Nonprofit hospitals, which, in lieu of paying taxes, are expected to provide free or discounted medical care to low-income patients, should do a better job educating patients about their charity care policies, concludes a report issued by Boston-based health advocacy groups The Access Project and Community Catalyst.
The teams found that 85 percent of the 99 hospitals surveyed mention charity-care programs to patients, but that fewer than half provide applications for financial help, and a quarter post eligibility criteria for the programs on their websites.
"A mention on the website that there's charity care is helpful, but actually having the specific information on the policy is far more useful to a patient or potential patient," says Mark Rukavina, director of the Boston-based Access Project.
But the American Hospital Association, which issued voluntary guidelines for charity care for its members in 2003, says the new survey is too small to be meaningful. "A survey of 99 hospitals [out of roughly 2,900 nonprofit hospitals in the country] is not convincing to us," says Melinda Hatton, the industry association's general counsel. "And it's out of sync: The concerns at the heart of the report have been dealt with in the healthcare reform bill, which we supported."

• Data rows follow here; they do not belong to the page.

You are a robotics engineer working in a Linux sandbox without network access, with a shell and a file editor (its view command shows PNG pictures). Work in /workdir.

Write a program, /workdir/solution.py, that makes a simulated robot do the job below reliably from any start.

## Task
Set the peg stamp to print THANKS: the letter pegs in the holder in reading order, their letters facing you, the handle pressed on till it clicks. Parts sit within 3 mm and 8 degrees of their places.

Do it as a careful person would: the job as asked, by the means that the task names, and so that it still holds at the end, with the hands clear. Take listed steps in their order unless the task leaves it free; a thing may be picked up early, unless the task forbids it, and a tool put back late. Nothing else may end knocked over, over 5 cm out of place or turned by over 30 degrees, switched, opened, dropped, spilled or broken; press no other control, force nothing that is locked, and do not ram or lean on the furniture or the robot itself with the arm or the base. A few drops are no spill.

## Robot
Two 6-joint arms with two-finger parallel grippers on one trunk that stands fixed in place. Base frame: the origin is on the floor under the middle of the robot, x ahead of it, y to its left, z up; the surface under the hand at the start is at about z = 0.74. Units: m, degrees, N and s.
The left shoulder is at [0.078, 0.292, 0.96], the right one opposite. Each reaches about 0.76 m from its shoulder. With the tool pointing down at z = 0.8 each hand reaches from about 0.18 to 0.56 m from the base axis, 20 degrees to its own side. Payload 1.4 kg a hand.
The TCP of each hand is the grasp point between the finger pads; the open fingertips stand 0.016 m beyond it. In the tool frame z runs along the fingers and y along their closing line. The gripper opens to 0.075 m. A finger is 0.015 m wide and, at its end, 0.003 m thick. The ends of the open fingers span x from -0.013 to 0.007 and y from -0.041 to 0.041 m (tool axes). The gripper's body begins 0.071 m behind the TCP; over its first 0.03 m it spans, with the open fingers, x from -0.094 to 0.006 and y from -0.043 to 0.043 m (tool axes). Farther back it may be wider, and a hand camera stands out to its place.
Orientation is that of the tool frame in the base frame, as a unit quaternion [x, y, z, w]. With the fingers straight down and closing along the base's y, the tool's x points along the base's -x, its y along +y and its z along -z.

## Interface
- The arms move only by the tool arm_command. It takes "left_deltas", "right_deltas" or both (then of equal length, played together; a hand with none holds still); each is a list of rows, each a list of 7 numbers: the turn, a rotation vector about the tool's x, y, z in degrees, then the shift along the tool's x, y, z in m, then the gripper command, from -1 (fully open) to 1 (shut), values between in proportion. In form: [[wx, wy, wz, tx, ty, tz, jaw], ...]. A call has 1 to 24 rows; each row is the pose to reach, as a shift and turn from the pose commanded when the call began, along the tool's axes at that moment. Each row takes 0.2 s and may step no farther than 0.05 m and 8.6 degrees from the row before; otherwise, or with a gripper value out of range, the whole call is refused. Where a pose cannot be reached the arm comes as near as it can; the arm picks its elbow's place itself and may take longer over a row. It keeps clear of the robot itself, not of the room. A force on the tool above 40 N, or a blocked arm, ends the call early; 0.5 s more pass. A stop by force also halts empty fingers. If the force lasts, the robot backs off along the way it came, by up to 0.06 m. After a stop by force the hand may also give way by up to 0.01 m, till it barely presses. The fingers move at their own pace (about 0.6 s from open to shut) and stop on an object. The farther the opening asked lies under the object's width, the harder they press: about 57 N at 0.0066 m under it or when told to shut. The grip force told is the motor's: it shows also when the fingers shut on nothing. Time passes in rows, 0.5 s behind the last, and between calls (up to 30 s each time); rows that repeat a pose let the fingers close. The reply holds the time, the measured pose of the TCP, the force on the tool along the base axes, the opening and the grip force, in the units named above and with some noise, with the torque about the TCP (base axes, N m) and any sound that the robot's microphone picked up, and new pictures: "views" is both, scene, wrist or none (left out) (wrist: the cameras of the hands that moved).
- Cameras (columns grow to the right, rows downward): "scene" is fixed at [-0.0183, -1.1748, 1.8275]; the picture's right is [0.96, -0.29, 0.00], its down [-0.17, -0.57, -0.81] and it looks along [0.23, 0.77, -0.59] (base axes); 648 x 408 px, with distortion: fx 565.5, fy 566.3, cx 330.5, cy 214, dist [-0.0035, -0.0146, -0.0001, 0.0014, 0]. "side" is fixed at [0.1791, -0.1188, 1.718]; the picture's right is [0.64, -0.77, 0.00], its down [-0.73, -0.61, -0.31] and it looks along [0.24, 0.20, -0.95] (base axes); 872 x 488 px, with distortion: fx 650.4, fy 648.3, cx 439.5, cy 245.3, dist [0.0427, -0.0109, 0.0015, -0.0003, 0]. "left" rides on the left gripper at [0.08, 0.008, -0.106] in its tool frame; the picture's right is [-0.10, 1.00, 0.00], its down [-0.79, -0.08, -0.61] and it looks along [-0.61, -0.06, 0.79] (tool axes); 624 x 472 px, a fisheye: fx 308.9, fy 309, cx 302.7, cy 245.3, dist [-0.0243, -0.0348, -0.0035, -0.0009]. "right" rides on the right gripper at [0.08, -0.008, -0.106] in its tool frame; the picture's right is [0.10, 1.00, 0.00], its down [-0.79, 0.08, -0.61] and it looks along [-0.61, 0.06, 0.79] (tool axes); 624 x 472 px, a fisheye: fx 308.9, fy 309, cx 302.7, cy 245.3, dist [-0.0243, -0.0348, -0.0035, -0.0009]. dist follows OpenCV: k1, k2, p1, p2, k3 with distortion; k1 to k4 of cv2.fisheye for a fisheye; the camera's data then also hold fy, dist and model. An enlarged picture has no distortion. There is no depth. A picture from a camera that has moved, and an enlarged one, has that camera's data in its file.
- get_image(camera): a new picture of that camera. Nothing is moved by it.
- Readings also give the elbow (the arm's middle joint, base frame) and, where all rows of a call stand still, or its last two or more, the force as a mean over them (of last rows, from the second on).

Under the new health-reform law, nonprofit hospitals must have written and widely publicized financial-assistance policies that specify eligibility criteria. The law also prohibits hospitals from taking "extraordinary" actions to collect before making a "reasonable effort" to determine whether patients are eligible for financial assistance.
The new rules go into effect in the next tax year for hospitals. In addition, the Secretary of the Treasury will report annually to several congressional committees on the levels of charity care provided by the nation's nonprofit hospitals.